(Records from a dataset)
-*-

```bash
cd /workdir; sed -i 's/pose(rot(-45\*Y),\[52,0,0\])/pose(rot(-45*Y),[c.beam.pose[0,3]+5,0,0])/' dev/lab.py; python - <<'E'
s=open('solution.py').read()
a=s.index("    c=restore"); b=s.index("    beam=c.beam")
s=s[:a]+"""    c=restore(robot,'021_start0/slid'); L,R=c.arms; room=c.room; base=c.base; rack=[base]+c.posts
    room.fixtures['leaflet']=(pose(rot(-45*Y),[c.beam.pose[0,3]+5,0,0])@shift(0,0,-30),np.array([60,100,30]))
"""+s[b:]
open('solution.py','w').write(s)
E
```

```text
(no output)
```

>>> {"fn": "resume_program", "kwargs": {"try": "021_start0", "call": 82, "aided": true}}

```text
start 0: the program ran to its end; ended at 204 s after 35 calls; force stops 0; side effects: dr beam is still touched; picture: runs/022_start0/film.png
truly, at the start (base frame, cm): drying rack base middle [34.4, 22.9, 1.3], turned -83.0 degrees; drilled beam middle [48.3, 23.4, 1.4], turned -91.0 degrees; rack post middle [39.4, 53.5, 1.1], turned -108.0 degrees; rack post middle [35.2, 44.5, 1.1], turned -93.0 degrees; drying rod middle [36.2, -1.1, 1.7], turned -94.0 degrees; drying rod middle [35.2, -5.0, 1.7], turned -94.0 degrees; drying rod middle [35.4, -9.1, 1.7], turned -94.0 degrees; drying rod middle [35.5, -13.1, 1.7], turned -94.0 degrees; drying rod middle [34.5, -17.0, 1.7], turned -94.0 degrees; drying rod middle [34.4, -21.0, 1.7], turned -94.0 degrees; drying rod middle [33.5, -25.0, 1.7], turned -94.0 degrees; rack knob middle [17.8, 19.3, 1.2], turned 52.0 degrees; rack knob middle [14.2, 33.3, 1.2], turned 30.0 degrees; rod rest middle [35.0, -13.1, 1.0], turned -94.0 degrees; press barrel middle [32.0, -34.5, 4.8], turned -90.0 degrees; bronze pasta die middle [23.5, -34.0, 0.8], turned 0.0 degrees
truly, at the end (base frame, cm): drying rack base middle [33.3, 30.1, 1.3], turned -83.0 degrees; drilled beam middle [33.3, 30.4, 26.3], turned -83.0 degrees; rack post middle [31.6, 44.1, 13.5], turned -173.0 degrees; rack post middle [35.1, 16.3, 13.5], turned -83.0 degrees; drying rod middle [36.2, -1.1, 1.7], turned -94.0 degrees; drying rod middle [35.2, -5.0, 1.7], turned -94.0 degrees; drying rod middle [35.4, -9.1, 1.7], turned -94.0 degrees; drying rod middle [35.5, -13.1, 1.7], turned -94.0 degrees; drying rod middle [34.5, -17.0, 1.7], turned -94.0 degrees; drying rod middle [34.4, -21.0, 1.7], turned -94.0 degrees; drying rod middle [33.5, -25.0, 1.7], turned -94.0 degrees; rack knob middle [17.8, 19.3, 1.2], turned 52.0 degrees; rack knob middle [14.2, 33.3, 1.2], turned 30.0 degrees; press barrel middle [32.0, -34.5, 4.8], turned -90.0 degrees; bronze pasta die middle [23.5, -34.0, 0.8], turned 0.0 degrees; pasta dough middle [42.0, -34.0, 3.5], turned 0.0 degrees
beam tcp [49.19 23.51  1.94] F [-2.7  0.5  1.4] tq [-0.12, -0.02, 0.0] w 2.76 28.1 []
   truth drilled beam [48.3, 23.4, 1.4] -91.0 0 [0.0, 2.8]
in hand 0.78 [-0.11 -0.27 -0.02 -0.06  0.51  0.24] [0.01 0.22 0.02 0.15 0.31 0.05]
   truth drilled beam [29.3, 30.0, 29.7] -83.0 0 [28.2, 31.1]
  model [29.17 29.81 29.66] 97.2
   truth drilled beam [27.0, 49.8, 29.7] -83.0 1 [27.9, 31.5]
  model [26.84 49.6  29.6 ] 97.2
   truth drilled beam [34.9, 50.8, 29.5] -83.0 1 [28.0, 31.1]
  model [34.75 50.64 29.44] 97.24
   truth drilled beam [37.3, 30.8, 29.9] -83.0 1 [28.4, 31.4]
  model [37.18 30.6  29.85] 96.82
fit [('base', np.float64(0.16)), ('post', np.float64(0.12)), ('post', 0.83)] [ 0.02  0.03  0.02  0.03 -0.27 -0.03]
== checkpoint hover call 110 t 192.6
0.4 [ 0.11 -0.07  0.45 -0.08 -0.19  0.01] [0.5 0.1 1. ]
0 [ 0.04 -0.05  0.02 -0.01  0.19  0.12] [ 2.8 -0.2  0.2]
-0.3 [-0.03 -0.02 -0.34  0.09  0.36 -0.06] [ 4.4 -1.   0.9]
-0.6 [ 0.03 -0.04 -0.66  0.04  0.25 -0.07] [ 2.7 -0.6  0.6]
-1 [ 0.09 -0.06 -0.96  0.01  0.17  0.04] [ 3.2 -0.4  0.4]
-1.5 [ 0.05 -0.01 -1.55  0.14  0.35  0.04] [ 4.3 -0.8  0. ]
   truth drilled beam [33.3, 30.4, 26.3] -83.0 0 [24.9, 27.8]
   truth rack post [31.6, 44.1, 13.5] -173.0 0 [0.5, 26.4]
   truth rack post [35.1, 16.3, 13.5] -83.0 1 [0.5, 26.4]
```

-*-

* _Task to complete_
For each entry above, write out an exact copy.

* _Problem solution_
```bash
cd /workdir; sed -i 's/pose(rot(-45\*Y),\[52,0,0\])/pose(rot(-45*Y),[c.beam.pose[0,3]+5,0,0])/' dev/lab.py; python - <<'E'
s=open('solution.py').read()
a=s.index("    c=restore"); b=s.index("    beam=c.beam")
s=s[:a]+"""    c=restore(robot,'021_start0/slid'); L,R=c.arms; room=c.room; base=c.base; rack=[base]+c.posts
    room.fixtures['leaflet']=(pose(rot(-45*Y),[c.beam.pose[0,3]+5,0,0])@shift(0,0,-30),np.array([60,100,30]))
"""+s[b:]
open('solution.py','w').write(s)
E
```

```text
(no output)
```

>>> {"fn": "resume_program", "kwargs": {"try": "021_start0", "call": 82, "aided": true}}

```text
start 0: the program ran to its end; ended at 204 s after 35 calls; force stops 0; side effects: dr beam is still touched; picture: runs/022_start0/film.png
truly, at the start (base frame, cm): drying rack base middle [34.4, 22.9, 1.3], turned -83.0 degrees; drilled beam middle [48.3, 23.4, 1.4], turned -91.0 degrees; rack post middle [39.4, 53.5, 1.1], turned -108.0 degrees; rack post middle [35.2, 44.5, 1.1], turned -93.0 degrees; drying rod middle [36.2, -1.1, 1.7], turned -94.0 degrees; drying rod middle [35.2, -5.0, 1.7], turned -94.0 degrees; drying rod middle [35.4, -9.1, 1.7], turned -94.0 degrees; drying rod middle [35.5, -13.1, 1.7], turned -94.0 degrees; drying rod middle [34.5, -17.0, 1.7], turned -94.0 degrees; drying rod middle [34.4, -21.0, 1.7], turned -94.0 degrees; drying rod middle [33.5, -25.0, 1.7], turned -94.0 degrees; rack knob middle [17.8, 19.3, 1.2], turned 52.0 degrees; rack knob middle [14.2, 33.3, 1.2], turned 30.0 degrees; rod rest middle [35.0, -13.1, 1.0], turned -94.0 degrees; press barrel middle [32.0, -34.5, 4.8], turned -90.0 degrees; bronze pasta die middle [23.5, -34.0, 0.8], turned 0.0 degrees
truly, at the end (base frame, cm): drying rack base middle [33.3, 30.1, 1.3], turned -83.0 degrees; drilled beam middle [33.3, 30.4, 26.3], turned -83.0 degrees; rack post middle [31.6, 44.1, 13.5], turned -173.0 degrees; rack post middle [35.1, 16.3, 13.5], turned -83.0 degrees; drying rod middle [36.2, -1.1, 1.7], turned -94.0 degrees; drying rod middle [35.2, -5.0, 1.7], turned -94.0 degrees; drying rod middle [35.4, -9.1, 1.7], turned -94.0 degrees; drying rod middle [35.5, -13.1, 1.7], turned -94.0 degrees; drying rod middle [34.5, -17.0, 1.7], turned -94.0 degrees; drying rod middle [34.4, -21.0, 1.7], turned -94.0 degrees; drying rod middle [33.5, -25.0, 1.7], turned -94.0 degrees; rack knob middle [17.8, 19.3, 1.2], turned 52.0 degrees; rack knob middle [14.2, 33.3, 1.2], turned 30.0 degrees; press barrel middle [32.0, -34.5, 4.8], turned -90.0 degrees; bronze pasta die middle [23.5, -34.0, 0.8], turned 0.0 degrees; pasta dough middle [42.0, -34.0, 3.5], turned 0.0 degrees
beam tcp [49.19 23.51  1.94] F [-2.7  0.5  1.4] tq [-0.12, -0.02, 0.0] w 2.76 28.1 []
   truth drilled beam [48.3, 23.4, 1.4] -91.0 0 [0.0, 2.8]
in hand 0.78 [-0.11 -0.27 -0.02 -0.06  0.51  0.24] [0.01 0.22 0.02 0.15 0.31 0.05]
   truth drilled beam [29.3, 30.0, 29.7] -83.0 0 [28.2, 31.1]
  model [29.17 29.81 29.66] 97.2
   truth drilled beam [27.0, 49.8, 29.7] -83.0 1 [27.9, 31.5]
  model [26.84 49.6  29.6 ] 97.2
   truth drilled beam [34.9, 50.8, 29.5] -83.0 1 [28.0, 31.1]
  model [34.75 50.64 29.44] 97.24
   truth drilled beam [37.3, 30.8, 29.9] -83.0 1 [28.4, 31.4]
  model [37.18 30.6  29.85] 96.82
fit [('base', np.float64(0.16)), ('post', np.float64(0.12)), ('post', 0.83)] [ 0.02  0.03  0.02  0.03 -0.27 -0.03]
== checkpoint hover call 110 t 192.6
0.4 [ 0.11 -0.07  0.45 -0.08 -0.19  0.01] [0.5 0.1 1. ]
0 [ 0.04 -0.05  0.02 -0.01  0.19  0.12] [ 2.8 -0.2  0.2]
-0.3 [-0.03 -0.02 -0.34  0.09  0.36 -0.06] [ 4.4 -1.   0.9]
-0.6 [ 0.03 -0.04 -0.66  0.04  0.25 -0.07] [ 2.7 -0.6  0.6]
-1 [ 0.09 -0.06 -0.96  0.01  0.17  0.04] [ 3.2 -0.4  0.4]
-1.5 [ 0.05 -0.01 -1.55  0.14  0.35  0.04] [ 4.3 -0.8  0. ]
   truth drilled beam [33.3, 30.4, 26.3] -83.0 0 [24.9, 27.8]
   truth rack post [31.6, 44.1, 13.5] -173.0 0 [0.5, 26.4]
   truth rack post [35.1, 16.3, 13.5] -83.0 1 [0.5, 26.4]
```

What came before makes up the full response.